Ein Wort zu der eben gebrauchten Formulierung "Dekadenz" des Alarms - ich hätte auch "Ausdifferenzierung" sagen können oder einfacher "Geschäft". Ihr Artikel ist ein gültiges Beispiel dafür, wie sich in der zeitgenössischen totalen Öffentlichkeit eine Entwicklung vom Alarmismus zum Skandalismus vollzieht (vgl. Peter Sloterdijk, Selbstversuch, Hanser Verlag, München 1996, S. 110-130). Nicht wenige Journalisten, darunter auch Sie, haben die Zeichen der Zeit erfasst: den Tod der Kritik und ihre Transformation in Erregungsproduktionen auf dem eng gewordenen Markt der Aufmerksamkeitsquoten. Sie bieten seither ihre Dienste immer unverhohlener an: entweder als Publicity-Macher oder als Skandalisten, was strukturell dasselbe ist. Also darf man fragen: Wem dienen Sie mit Ihrem Auftritt - sich selbst?, einem anderen?, der Diskursdemokratie?, der ganzen Menschheit?

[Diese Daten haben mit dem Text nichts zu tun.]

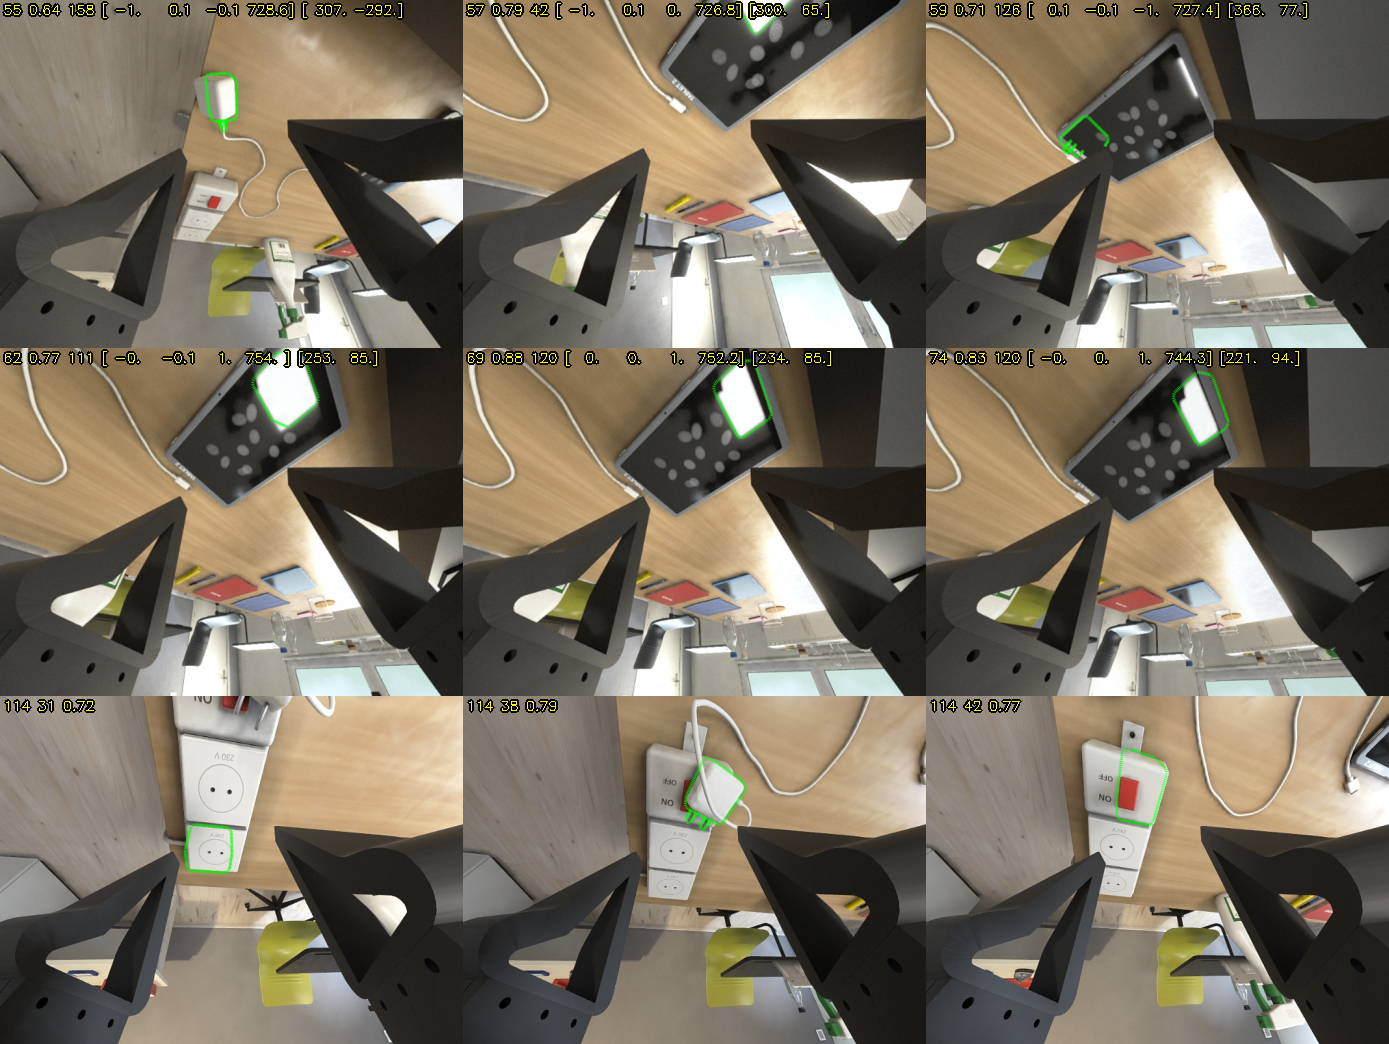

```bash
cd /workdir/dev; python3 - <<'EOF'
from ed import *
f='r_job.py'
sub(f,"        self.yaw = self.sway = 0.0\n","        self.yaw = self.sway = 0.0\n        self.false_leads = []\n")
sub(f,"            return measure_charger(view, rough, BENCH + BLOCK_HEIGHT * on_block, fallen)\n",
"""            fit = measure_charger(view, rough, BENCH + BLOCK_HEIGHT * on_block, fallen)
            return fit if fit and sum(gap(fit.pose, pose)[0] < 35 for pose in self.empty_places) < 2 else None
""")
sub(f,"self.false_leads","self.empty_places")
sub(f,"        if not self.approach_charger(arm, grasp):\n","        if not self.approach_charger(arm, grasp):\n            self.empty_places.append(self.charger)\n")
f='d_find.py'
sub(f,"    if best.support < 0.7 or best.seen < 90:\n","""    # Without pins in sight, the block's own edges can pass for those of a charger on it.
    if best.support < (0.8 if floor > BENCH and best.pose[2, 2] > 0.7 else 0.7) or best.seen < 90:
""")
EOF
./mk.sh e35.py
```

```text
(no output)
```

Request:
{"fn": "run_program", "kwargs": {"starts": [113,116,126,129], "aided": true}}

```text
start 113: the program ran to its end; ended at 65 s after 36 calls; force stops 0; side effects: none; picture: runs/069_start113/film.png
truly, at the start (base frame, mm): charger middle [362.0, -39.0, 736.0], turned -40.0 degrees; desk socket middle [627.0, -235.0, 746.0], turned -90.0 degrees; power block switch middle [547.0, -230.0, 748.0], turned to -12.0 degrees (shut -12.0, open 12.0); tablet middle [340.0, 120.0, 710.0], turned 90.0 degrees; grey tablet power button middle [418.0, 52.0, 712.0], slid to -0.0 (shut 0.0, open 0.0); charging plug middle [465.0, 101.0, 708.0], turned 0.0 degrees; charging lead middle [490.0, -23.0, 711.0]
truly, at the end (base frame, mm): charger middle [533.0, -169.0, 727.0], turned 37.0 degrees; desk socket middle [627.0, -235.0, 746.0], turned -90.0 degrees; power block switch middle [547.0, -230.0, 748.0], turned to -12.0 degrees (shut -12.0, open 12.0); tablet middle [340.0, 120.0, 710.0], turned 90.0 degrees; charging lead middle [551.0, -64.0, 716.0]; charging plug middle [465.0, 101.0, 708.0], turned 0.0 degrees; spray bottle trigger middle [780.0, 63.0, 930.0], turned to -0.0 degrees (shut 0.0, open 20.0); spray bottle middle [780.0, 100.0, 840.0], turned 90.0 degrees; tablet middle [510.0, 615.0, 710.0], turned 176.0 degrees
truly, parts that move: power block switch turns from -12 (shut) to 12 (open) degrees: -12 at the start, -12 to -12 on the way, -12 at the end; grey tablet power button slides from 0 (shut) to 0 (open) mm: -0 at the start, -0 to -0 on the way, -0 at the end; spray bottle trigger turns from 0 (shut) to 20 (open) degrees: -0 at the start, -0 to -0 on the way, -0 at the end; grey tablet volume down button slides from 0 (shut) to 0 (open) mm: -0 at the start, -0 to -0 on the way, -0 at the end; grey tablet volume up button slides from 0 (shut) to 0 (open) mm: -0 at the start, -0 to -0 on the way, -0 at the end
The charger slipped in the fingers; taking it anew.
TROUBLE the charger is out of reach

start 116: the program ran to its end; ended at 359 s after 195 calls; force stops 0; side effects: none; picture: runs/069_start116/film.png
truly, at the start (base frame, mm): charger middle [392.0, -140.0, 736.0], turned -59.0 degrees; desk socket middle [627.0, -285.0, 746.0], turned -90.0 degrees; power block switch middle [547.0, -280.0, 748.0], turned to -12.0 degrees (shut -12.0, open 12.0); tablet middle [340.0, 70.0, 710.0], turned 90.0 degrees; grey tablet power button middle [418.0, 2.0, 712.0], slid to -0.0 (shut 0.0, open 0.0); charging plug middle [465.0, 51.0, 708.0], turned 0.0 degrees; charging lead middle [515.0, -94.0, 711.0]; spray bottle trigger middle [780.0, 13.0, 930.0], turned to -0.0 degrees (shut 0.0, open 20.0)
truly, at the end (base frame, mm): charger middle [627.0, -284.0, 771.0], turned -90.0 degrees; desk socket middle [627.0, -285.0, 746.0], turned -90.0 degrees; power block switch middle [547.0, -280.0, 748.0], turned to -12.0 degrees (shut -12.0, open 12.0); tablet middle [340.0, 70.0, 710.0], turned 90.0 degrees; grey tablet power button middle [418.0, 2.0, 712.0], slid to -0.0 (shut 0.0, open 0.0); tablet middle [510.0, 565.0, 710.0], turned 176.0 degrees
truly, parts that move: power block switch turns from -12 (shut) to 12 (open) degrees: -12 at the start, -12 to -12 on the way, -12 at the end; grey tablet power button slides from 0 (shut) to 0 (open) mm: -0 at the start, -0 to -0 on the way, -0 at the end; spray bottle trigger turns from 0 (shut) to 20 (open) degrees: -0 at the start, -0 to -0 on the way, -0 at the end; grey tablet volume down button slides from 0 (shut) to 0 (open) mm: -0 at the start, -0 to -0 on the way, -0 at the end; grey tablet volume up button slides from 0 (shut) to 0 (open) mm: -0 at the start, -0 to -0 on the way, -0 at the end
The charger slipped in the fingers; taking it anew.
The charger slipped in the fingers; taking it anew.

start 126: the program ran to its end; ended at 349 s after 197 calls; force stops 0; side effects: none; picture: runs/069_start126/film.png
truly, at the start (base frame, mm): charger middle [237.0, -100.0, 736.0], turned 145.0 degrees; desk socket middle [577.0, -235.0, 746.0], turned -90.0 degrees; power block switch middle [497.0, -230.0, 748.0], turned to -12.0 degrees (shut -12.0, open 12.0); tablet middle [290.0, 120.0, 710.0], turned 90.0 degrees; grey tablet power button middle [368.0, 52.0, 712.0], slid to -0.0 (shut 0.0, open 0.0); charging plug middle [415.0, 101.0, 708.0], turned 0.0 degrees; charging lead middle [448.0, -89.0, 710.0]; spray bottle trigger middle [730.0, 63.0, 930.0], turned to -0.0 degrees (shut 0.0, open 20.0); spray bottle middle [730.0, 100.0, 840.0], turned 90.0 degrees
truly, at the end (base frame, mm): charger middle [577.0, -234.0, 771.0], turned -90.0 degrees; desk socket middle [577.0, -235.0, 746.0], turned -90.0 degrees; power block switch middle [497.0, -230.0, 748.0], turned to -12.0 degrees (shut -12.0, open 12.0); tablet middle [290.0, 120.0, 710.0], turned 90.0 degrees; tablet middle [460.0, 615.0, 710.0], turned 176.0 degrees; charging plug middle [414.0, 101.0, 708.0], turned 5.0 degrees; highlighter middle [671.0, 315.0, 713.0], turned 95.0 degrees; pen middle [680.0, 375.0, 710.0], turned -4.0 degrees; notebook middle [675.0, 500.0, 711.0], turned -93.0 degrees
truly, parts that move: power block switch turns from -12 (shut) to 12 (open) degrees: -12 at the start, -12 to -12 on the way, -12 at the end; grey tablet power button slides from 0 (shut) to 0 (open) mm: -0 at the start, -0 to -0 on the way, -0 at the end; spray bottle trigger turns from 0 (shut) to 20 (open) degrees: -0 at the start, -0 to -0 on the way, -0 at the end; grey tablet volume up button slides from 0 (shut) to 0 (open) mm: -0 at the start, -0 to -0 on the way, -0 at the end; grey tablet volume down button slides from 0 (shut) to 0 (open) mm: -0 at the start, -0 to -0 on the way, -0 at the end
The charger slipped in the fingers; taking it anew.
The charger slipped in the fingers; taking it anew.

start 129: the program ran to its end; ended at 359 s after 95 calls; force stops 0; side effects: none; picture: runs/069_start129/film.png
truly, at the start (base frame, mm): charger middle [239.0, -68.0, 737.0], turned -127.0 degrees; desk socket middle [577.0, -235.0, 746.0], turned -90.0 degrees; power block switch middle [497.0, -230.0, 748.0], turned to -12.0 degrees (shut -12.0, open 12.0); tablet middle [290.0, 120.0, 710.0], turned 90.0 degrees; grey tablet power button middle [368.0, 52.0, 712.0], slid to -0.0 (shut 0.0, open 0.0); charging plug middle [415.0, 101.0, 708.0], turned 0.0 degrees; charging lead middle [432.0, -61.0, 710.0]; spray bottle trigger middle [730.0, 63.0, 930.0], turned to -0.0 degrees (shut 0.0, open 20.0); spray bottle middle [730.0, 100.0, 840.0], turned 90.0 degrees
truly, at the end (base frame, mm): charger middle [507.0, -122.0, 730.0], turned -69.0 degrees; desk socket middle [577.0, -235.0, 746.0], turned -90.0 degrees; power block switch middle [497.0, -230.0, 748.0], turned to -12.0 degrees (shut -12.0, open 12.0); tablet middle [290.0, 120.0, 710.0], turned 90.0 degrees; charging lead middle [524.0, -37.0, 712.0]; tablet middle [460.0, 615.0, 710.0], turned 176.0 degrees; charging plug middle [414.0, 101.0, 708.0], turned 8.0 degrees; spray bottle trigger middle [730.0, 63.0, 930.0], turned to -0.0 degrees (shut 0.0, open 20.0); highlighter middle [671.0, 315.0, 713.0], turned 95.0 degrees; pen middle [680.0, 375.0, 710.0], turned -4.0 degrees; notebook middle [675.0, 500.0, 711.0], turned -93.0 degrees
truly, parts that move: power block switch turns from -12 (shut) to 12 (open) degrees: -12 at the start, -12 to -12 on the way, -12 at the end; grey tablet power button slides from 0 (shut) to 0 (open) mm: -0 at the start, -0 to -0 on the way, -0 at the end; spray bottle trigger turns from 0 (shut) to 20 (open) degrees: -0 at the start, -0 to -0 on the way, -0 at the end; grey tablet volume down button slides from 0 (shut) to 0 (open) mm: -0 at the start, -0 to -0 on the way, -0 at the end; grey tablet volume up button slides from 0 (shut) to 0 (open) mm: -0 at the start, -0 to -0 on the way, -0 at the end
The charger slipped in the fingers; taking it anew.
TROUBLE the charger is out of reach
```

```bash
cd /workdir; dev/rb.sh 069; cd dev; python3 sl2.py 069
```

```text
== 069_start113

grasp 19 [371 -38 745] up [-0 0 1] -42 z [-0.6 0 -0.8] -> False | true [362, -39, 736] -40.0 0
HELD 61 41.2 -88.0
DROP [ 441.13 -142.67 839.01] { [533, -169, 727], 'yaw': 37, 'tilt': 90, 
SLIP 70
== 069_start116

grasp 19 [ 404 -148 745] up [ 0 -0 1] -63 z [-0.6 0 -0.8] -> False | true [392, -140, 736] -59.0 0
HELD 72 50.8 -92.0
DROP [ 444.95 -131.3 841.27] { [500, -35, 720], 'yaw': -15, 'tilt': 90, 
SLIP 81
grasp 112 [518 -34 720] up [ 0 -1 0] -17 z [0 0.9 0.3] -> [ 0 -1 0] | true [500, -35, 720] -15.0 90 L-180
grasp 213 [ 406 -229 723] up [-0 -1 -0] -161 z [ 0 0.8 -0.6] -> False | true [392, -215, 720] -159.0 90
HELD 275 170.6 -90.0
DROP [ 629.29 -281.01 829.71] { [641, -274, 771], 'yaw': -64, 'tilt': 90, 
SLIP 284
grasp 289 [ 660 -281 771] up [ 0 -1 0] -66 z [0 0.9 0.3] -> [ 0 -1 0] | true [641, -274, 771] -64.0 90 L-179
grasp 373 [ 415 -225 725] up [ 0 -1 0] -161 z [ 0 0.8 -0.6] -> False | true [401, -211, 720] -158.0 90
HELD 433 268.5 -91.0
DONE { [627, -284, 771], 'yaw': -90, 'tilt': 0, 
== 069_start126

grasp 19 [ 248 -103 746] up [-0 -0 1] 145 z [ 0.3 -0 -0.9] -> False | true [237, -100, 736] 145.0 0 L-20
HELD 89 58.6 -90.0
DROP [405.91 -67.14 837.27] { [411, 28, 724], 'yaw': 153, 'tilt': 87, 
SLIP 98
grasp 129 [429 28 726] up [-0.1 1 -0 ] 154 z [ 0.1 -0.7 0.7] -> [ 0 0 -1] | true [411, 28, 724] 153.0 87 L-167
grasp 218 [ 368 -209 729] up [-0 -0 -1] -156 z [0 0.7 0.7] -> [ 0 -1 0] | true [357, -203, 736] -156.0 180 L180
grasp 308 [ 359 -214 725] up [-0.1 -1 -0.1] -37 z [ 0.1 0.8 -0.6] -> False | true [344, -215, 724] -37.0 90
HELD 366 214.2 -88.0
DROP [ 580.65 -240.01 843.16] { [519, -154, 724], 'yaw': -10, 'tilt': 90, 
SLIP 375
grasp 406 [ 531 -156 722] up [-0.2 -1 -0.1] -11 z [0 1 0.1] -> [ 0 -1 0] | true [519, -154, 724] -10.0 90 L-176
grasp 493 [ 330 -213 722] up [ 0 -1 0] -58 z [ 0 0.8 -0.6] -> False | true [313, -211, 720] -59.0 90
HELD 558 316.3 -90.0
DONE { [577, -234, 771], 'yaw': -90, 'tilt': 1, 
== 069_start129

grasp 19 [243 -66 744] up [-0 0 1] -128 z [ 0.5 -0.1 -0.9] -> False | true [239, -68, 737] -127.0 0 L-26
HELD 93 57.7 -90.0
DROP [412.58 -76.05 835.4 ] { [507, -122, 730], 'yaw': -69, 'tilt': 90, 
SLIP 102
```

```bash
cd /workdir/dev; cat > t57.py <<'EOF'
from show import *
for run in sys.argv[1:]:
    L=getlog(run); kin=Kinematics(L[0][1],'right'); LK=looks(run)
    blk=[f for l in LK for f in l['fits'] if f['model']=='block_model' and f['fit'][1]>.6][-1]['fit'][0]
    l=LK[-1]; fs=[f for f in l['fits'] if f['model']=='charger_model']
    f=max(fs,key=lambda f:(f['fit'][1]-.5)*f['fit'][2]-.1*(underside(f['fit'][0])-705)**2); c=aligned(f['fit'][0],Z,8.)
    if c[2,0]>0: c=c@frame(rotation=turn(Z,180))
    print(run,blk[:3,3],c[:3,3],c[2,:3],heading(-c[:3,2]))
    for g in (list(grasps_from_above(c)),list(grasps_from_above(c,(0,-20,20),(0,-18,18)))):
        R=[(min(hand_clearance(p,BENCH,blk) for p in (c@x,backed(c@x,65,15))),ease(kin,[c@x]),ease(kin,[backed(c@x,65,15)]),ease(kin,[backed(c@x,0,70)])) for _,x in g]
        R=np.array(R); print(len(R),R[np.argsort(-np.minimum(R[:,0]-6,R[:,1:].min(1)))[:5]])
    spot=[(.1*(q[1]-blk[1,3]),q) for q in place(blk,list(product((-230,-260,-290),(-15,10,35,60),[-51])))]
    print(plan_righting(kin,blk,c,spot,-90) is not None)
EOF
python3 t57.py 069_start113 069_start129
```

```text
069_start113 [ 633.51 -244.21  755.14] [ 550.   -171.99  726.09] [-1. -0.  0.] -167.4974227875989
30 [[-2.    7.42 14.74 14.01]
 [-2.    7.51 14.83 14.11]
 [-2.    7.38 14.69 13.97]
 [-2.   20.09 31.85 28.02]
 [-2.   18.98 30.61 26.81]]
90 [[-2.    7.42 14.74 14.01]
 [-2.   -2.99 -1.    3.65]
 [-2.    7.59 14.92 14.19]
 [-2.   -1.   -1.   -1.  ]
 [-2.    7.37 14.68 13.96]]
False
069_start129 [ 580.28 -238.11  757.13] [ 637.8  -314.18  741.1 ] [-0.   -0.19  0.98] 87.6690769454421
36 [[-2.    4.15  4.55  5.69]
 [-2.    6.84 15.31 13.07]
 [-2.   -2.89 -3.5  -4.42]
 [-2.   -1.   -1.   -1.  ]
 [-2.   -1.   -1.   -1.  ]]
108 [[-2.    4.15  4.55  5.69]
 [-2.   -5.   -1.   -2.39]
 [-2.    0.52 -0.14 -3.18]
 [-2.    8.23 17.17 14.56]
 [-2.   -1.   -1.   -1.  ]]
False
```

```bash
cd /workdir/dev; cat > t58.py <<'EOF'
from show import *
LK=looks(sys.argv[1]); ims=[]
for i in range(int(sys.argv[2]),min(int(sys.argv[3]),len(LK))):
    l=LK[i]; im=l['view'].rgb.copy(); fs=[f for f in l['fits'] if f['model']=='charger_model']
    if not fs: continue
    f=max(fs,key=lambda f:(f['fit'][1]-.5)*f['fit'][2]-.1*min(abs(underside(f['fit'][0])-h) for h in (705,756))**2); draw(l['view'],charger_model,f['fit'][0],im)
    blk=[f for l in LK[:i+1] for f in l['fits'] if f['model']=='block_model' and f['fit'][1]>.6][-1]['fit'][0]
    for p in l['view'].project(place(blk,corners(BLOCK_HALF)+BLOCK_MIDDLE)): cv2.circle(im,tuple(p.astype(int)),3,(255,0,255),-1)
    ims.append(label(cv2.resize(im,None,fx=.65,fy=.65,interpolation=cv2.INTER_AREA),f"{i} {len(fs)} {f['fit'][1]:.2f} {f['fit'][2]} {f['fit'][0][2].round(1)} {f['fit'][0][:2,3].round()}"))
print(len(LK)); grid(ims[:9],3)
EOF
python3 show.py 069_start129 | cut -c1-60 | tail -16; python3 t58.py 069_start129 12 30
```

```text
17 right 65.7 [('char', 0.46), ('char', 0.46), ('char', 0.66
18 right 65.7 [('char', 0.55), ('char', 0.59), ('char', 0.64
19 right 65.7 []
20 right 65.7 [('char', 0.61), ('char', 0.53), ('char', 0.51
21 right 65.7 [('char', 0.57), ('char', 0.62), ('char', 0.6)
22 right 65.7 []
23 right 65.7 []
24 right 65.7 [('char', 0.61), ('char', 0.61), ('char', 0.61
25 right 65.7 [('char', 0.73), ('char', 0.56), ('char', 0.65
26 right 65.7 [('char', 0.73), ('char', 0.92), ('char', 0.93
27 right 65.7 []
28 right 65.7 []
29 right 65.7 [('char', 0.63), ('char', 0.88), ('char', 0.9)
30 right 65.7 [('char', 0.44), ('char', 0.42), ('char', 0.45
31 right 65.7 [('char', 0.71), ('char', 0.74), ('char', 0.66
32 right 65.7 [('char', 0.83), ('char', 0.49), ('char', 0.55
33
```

Damit kommen wir zu dem anderen Punkt. Folgen wir einfach Ihrem Hinweis: Wenden wir uns an den Besitzer der vorgehaltenen Hand, die Ihnen zugesteckt hat, zu wessen Nutzen Sie sich und andere munter machen sollen.

Mit freundlichen Grüßen Ihr P. Sl.

Der offene Brief, Zweiter Teil

Sehr geehrter Herr Habermas,

Gerüchte reisen bekanntlich schnell. Irgendjemand hat einmal gesagt, sie reisen so schnell wie der böse Wille. Inzwischen ist auch mir, als letztem Glied in der geflüsterten Kette, mit einer Verzögerung von nur wenigen Wochen, sogar an meinem Ferienort im Süden zu Ohren gekommen, was Sie über mich und meinen Elmauer Vortrag zum Humanismusbrief von Martin Heidegger verbreitet haben sollen, mit Worten, die eher aus dem polemischen Reservoir Ihres politischen Wortschatzes stammen, wobei der Ausdruck "jungkonservativ" eine große Rolle spielt.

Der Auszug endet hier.